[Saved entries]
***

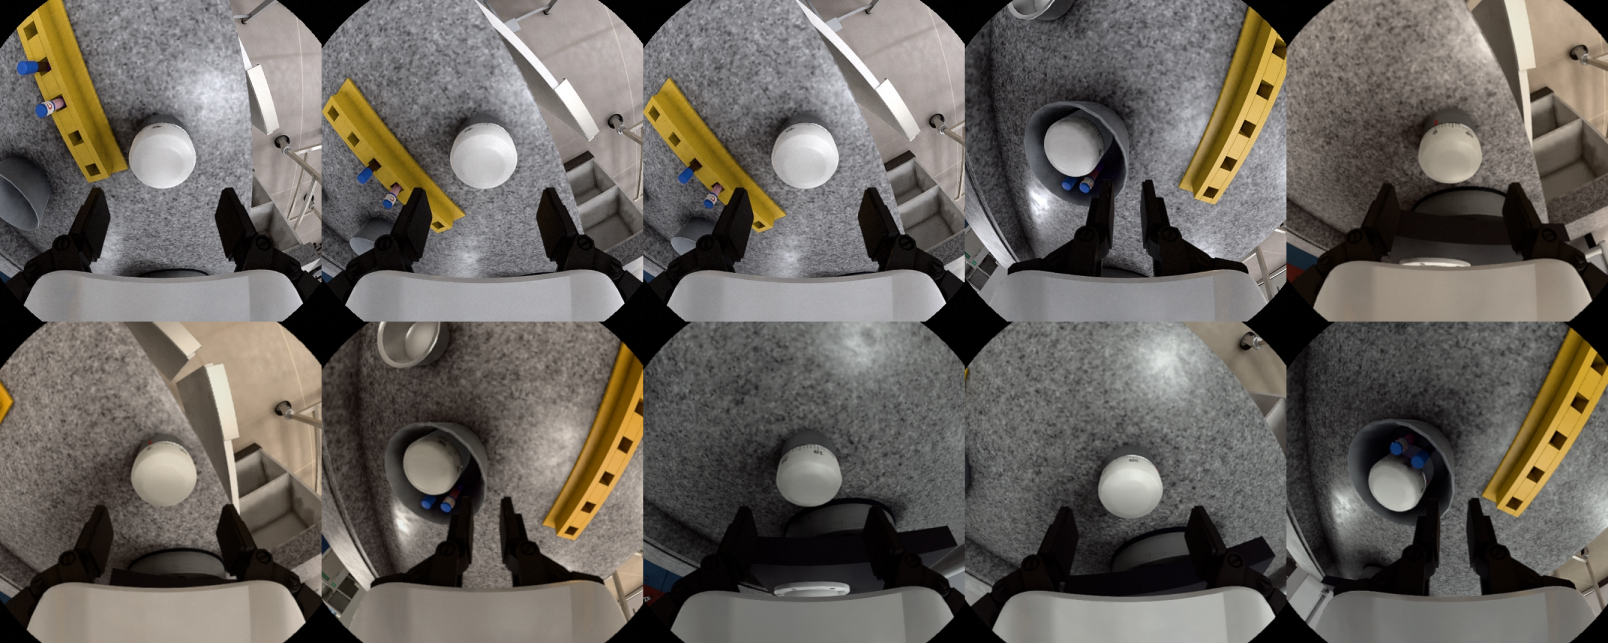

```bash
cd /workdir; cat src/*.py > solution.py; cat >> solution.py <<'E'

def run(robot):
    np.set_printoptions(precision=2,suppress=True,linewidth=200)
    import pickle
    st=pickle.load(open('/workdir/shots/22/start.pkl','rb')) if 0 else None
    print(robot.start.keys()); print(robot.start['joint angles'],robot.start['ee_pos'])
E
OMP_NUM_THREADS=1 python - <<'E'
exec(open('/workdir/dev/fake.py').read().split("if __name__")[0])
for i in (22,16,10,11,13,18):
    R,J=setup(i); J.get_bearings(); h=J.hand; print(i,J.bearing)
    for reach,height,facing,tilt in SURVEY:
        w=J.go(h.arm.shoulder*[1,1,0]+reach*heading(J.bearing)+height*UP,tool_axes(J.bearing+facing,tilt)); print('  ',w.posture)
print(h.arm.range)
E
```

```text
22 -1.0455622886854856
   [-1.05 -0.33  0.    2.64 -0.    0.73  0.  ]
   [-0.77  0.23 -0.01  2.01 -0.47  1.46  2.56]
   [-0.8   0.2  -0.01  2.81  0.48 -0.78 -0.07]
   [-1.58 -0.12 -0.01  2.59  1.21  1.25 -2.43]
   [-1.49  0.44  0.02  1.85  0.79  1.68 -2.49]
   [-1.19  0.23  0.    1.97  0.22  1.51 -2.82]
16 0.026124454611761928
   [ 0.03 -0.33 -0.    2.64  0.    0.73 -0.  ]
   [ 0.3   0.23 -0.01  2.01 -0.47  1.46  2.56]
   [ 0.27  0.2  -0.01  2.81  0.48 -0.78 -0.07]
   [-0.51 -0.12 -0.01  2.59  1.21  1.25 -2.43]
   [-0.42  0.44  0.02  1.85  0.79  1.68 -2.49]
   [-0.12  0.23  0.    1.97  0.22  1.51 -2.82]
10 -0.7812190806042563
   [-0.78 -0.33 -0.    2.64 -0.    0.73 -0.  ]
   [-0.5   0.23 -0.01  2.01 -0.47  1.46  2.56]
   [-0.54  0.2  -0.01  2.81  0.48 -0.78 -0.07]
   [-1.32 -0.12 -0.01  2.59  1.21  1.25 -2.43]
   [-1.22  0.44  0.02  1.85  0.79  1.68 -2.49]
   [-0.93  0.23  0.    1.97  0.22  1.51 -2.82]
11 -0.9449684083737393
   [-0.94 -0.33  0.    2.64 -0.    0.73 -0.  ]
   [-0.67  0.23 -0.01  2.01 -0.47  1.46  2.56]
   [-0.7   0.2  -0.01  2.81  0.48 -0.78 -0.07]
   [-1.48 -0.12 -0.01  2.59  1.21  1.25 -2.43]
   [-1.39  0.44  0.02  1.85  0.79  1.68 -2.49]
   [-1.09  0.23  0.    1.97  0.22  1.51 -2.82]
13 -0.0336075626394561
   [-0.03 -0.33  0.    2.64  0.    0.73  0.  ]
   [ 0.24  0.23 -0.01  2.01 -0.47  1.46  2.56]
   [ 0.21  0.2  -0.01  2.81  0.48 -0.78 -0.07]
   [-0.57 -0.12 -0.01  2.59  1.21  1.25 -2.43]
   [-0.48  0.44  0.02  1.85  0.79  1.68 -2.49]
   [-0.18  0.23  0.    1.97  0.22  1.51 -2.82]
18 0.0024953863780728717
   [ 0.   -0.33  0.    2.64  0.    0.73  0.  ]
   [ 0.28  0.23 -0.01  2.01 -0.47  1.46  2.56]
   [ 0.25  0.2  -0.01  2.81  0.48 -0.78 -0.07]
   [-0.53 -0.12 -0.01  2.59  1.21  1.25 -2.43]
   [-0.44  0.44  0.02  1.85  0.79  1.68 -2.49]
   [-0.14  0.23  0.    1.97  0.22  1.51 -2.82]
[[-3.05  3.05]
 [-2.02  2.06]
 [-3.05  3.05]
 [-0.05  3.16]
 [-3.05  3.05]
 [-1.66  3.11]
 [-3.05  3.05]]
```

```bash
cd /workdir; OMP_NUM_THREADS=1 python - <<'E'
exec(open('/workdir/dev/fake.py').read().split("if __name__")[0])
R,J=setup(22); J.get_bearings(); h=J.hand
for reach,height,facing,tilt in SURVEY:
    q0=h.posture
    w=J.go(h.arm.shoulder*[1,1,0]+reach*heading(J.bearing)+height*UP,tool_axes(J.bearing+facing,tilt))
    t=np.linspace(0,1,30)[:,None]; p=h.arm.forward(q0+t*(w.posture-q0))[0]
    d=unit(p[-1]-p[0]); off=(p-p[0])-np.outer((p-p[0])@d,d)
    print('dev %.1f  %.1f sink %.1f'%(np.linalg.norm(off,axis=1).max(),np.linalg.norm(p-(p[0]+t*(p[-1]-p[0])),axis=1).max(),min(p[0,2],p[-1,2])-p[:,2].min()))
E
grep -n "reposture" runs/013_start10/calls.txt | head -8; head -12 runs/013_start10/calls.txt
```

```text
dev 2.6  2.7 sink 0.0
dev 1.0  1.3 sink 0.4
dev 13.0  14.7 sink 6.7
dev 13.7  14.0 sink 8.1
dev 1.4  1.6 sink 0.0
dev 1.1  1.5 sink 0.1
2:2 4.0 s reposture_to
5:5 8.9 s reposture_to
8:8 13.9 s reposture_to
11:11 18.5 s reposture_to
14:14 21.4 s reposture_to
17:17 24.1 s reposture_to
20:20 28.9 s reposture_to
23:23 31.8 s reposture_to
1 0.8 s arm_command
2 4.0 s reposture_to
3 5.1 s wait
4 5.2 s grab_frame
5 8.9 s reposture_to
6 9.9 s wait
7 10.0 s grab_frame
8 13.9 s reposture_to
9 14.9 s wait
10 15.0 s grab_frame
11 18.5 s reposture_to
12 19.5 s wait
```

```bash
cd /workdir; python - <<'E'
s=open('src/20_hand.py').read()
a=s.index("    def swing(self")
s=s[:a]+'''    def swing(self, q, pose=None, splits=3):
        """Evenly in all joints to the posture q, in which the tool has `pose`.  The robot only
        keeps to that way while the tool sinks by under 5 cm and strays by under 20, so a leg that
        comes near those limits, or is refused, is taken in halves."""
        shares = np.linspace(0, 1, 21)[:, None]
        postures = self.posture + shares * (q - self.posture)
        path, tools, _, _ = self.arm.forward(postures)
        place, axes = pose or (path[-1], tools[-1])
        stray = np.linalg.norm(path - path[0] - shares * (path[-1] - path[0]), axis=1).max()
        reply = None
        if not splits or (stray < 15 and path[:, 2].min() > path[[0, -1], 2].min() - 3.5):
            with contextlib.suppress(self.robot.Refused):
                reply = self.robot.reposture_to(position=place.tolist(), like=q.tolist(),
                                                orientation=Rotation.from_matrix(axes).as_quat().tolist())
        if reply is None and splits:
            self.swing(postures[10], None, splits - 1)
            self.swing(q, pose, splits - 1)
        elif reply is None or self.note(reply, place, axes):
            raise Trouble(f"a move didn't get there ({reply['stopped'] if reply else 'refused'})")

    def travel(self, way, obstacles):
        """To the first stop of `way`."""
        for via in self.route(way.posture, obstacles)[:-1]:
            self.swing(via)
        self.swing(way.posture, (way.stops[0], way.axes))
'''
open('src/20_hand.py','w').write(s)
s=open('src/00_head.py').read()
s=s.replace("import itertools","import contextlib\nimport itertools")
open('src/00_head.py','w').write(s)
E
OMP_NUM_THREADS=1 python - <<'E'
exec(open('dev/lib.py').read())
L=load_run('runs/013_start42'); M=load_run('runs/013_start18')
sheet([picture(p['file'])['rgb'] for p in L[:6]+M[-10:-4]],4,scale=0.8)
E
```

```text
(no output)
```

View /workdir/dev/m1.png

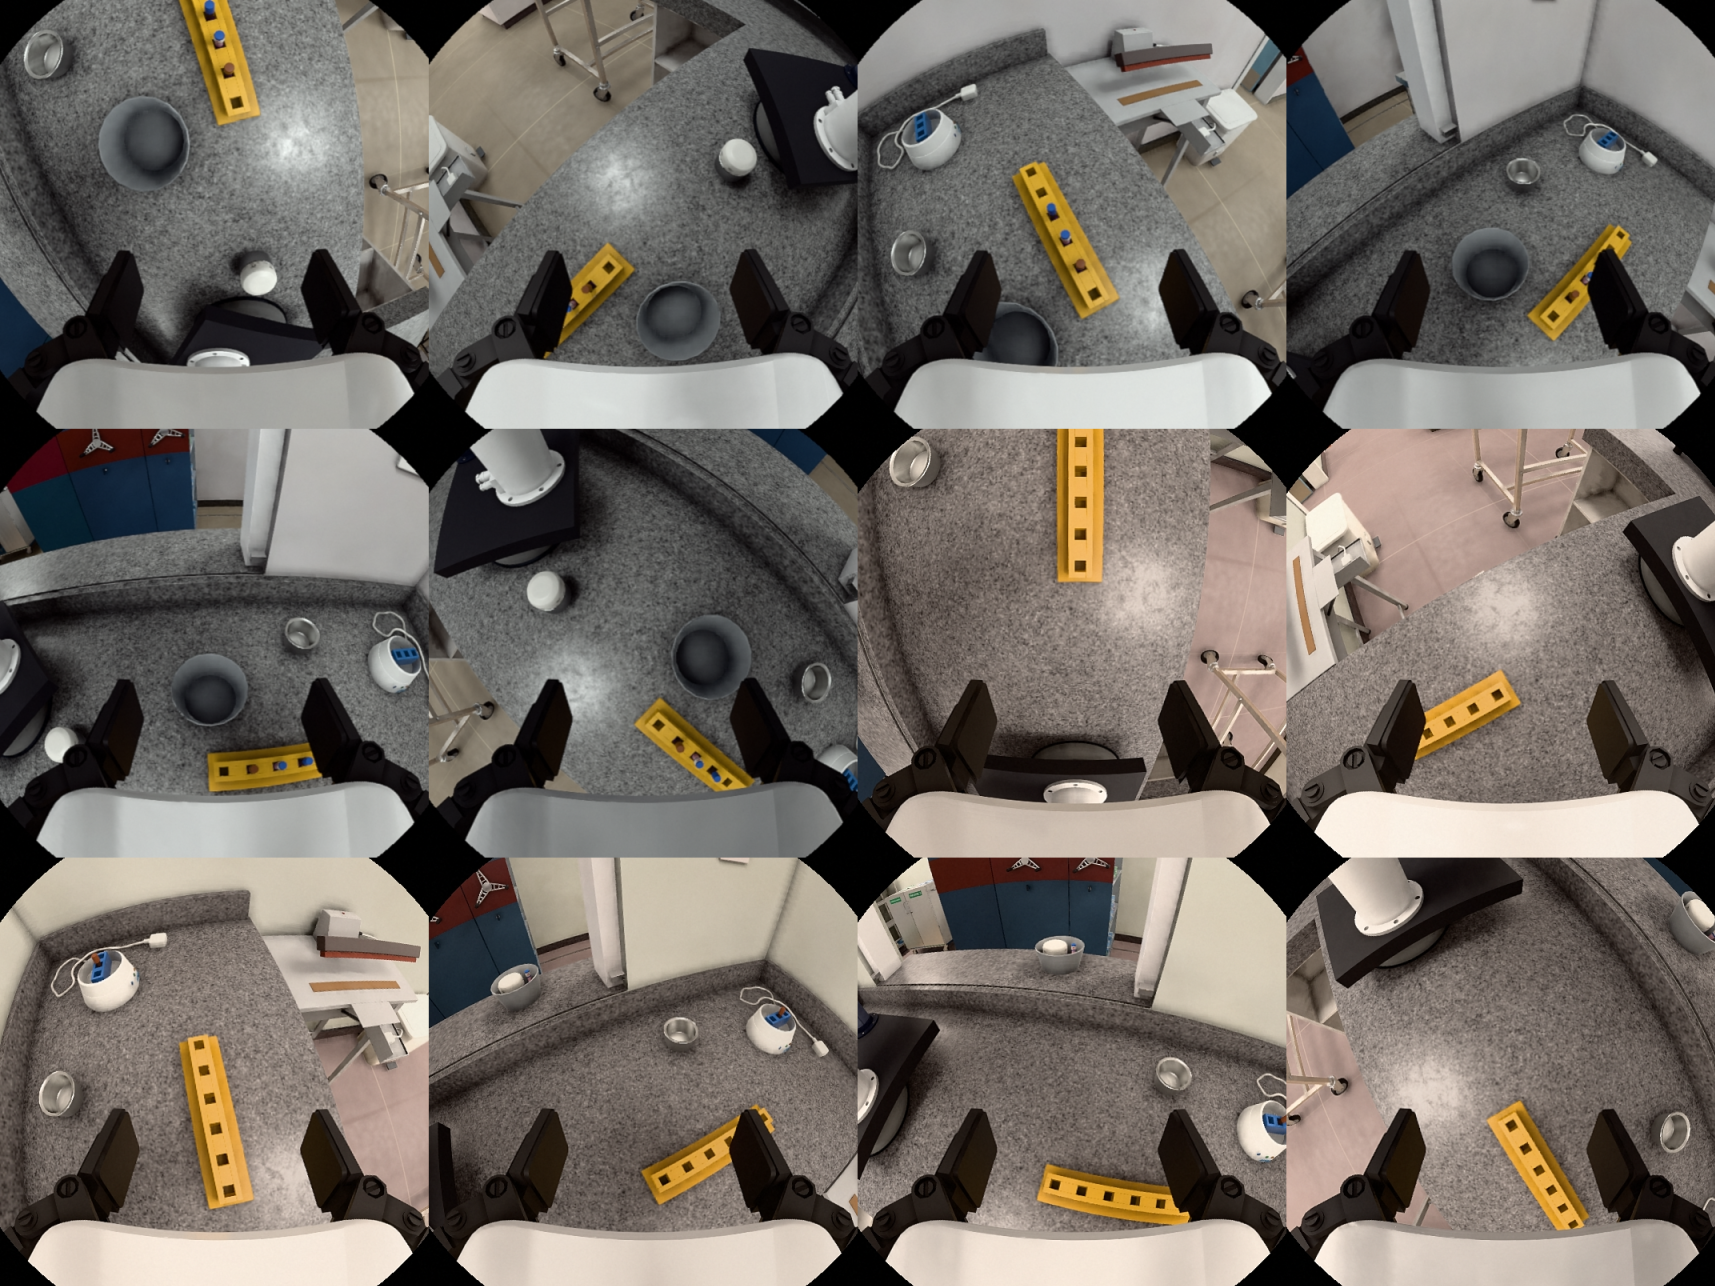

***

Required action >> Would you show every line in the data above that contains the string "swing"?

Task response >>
a=s.index("    def swing(self")
s=s[:a]+'''    def swing(self, q, pose=None, splits=3):
            self.swing(postures[10], None, splits - 1)
            self.swing(q, pose, splits - 1)
            self.swing(via)
        self.swing(way.posture, (way.stops[0], way.axes))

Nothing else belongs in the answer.